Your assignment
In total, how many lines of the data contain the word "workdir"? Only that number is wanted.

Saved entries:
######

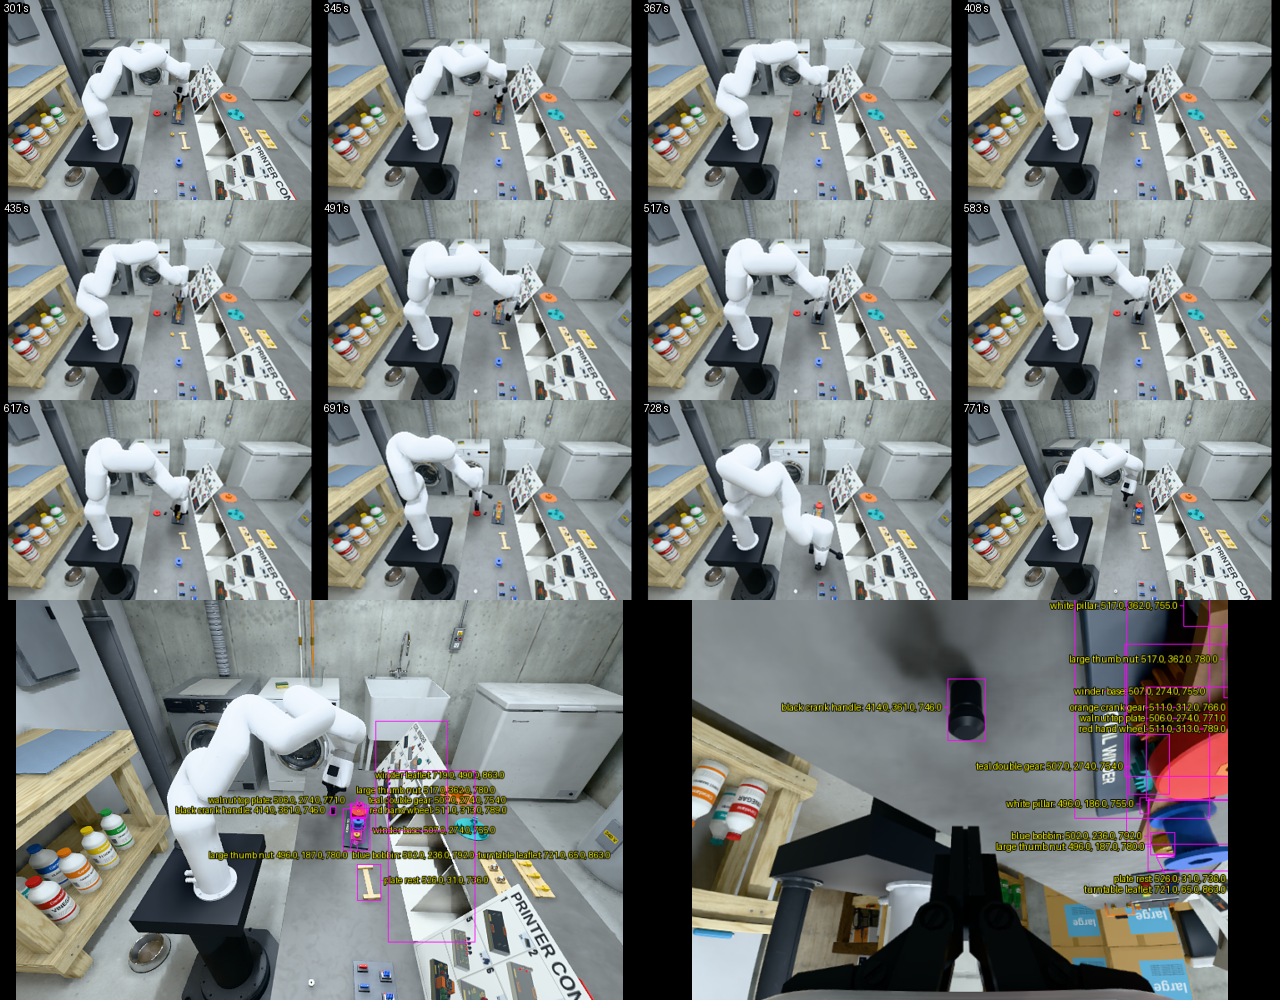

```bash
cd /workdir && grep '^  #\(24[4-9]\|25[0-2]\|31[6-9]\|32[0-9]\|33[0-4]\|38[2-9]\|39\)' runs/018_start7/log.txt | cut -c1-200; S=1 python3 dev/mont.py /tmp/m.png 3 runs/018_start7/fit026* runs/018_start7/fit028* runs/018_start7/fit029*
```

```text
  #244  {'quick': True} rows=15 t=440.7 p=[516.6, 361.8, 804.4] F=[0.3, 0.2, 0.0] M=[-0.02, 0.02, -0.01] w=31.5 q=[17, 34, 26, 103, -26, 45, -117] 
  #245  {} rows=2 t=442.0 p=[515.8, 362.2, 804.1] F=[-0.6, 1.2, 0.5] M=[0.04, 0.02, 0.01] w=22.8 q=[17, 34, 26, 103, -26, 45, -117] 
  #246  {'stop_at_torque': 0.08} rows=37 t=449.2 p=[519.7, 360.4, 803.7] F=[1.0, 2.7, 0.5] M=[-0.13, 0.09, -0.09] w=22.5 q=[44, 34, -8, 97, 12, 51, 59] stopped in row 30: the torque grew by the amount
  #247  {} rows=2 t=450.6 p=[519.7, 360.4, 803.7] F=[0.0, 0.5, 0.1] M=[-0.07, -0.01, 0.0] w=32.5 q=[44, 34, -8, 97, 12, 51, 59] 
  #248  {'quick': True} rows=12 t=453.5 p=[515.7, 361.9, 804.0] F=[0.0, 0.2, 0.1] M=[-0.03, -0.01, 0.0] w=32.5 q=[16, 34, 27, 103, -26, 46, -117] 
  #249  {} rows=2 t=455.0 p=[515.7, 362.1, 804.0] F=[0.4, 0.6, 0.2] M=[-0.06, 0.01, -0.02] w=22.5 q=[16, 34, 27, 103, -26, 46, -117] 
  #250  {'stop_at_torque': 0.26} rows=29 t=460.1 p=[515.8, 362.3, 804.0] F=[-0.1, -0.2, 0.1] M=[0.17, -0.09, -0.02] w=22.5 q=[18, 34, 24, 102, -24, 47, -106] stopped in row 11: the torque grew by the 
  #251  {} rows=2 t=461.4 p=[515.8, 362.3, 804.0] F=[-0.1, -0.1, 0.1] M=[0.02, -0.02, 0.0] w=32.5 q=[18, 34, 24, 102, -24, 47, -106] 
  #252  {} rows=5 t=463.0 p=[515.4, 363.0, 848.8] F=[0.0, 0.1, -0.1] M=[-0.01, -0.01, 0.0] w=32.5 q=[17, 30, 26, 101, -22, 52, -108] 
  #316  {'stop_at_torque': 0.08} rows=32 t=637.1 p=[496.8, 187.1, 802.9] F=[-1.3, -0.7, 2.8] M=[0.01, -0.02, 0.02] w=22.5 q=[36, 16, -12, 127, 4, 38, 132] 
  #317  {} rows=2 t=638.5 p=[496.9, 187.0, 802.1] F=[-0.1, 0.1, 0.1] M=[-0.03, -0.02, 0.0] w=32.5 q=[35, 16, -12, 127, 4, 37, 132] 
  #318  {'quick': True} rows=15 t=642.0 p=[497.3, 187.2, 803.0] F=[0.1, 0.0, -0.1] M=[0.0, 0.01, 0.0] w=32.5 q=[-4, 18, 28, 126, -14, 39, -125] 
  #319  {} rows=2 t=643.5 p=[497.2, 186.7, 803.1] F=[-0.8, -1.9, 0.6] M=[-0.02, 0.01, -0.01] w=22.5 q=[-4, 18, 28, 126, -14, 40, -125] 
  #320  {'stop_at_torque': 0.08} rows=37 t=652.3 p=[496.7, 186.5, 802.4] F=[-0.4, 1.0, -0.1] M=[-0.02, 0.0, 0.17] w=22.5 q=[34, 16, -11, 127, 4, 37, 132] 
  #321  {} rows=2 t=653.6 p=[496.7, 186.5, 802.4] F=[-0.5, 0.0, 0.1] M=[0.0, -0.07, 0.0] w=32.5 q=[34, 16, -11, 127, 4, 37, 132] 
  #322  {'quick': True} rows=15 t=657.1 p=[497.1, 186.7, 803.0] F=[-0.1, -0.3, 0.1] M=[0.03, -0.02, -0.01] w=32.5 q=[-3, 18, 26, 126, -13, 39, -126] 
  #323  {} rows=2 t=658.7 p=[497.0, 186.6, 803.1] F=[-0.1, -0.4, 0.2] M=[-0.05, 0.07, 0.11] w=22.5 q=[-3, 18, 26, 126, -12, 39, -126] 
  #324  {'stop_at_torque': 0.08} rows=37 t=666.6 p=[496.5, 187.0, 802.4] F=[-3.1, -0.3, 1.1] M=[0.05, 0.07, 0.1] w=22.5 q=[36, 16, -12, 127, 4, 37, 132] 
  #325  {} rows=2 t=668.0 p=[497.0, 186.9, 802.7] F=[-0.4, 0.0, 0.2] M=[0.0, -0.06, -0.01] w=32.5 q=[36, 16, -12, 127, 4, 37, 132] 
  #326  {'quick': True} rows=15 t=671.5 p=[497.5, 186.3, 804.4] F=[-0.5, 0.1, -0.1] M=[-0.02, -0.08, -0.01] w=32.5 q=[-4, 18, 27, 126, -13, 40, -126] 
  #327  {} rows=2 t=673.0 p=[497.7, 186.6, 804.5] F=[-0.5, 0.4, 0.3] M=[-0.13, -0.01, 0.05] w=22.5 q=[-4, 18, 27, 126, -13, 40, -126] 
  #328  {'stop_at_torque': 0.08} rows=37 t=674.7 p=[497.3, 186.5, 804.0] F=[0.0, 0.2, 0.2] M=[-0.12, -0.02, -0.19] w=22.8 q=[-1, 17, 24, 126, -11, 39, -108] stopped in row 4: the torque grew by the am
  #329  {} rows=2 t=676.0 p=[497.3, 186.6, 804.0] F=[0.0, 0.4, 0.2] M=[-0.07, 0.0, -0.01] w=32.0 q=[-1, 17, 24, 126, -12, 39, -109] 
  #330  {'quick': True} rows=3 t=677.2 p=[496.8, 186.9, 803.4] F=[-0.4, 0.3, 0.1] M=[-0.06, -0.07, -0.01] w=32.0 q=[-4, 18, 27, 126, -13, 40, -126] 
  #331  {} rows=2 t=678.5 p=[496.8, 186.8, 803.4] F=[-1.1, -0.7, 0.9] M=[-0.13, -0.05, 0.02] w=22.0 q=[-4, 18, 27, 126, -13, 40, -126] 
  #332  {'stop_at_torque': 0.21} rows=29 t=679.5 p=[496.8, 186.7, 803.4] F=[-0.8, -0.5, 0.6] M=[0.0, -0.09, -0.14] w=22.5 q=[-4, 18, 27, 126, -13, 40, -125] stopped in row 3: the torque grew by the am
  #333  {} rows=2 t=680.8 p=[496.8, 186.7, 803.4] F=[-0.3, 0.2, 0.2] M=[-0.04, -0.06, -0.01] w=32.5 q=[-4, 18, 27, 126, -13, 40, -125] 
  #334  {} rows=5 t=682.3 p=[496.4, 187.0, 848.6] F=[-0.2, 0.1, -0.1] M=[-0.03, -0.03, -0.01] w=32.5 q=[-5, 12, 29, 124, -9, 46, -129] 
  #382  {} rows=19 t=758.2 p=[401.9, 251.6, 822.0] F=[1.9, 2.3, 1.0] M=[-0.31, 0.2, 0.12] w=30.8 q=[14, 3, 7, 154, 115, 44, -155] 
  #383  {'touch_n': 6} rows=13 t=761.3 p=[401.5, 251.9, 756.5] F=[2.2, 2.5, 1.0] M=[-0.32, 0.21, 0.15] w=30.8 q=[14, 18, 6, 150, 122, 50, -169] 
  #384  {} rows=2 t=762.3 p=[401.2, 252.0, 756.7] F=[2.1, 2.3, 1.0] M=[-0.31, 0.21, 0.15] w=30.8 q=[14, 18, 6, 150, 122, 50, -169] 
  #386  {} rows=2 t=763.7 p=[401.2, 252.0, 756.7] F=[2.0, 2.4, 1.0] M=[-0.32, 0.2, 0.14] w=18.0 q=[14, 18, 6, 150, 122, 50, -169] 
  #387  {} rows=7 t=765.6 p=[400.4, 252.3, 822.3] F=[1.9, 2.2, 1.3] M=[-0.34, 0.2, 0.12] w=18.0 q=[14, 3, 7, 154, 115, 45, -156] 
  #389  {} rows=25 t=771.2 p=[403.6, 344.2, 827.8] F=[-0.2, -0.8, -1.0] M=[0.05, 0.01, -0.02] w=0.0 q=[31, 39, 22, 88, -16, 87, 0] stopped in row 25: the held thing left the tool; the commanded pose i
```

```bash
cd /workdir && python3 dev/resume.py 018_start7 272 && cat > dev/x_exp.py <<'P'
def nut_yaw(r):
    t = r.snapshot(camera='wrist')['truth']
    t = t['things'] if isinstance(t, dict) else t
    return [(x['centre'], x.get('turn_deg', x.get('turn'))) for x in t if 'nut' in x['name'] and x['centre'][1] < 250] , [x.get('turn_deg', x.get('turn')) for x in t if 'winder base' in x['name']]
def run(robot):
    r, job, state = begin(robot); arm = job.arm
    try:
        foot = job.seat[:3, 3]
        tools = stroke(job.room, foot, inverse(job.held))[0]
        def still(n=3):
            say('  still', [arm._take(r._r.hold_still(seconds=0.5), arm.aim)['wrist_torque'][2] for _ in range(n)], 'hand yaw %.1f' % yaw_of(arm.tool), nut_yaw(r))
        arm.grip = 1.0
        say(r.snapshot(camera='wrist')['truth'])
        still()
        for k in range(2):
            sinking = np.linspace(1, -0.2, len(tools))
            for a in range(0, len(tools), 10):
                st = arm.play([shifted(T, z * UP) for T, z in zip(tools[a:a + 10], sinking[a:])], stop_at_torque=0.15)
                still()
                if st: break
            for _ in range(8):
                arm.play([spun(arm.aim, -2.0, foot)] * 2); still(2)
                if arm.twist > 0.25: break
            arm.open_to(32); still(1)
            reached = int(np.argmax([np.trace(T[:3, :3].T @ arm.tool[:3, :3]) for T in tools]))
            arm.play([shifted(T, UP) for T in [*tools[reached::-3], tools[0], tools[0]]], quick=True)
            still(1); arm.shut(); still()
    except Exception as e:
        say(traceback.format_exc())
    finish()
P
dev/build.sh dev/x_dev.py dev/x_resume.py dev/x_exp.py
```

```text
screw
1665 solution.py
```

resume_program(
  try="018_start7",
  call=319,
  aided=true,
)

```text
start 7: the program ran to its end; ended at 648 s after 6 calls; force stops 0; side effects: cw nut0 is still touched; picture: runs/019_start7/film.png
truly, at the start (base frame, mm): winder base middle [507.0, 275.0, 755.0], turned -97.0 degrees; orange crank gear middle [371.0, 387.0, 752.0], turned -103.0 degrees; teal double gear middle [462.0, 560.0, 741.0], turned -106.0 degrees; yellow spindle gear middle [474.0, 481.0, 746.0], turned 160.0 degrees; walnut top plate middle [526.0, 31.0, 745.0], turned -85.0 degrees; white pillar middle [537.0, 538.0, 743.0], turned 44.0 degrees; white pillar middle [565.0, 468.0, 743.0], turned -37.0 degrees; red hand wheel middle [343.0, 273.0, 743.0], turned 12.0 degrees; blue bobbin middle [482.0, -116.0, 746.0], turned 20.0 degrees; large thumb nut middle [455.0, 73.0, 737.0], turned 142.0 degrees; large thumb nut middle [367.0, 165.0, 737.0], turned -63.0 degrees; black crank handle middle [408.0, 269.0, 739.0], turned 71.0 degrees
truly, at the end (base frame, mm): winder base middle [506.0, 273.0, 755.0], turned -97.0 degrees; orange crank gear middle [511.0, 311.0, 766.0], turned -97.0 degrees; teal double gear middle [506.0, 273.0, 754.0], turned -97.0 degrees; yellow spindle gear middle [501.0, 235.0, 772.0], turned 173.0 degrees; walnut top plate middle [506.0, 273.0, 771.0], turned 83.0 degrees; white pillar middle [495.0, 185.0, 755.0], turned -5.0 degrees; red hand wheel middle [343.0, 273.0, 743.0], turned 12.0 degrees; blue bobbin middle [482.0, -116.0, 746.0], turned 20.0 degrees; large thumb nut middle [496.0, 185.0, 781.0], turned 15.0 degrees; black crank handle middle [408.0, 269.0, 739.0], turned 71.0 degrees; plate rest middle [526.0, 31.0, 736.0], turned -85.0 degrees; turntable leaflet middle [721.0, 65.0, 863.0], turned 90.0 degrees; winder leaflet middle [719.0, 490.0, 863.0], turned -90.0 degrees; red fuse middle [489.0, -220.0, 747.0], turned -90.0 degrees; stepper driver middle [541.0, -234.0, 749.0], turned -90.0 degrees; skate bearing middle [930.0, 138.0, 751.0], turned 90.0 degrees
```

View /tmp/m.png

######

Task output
2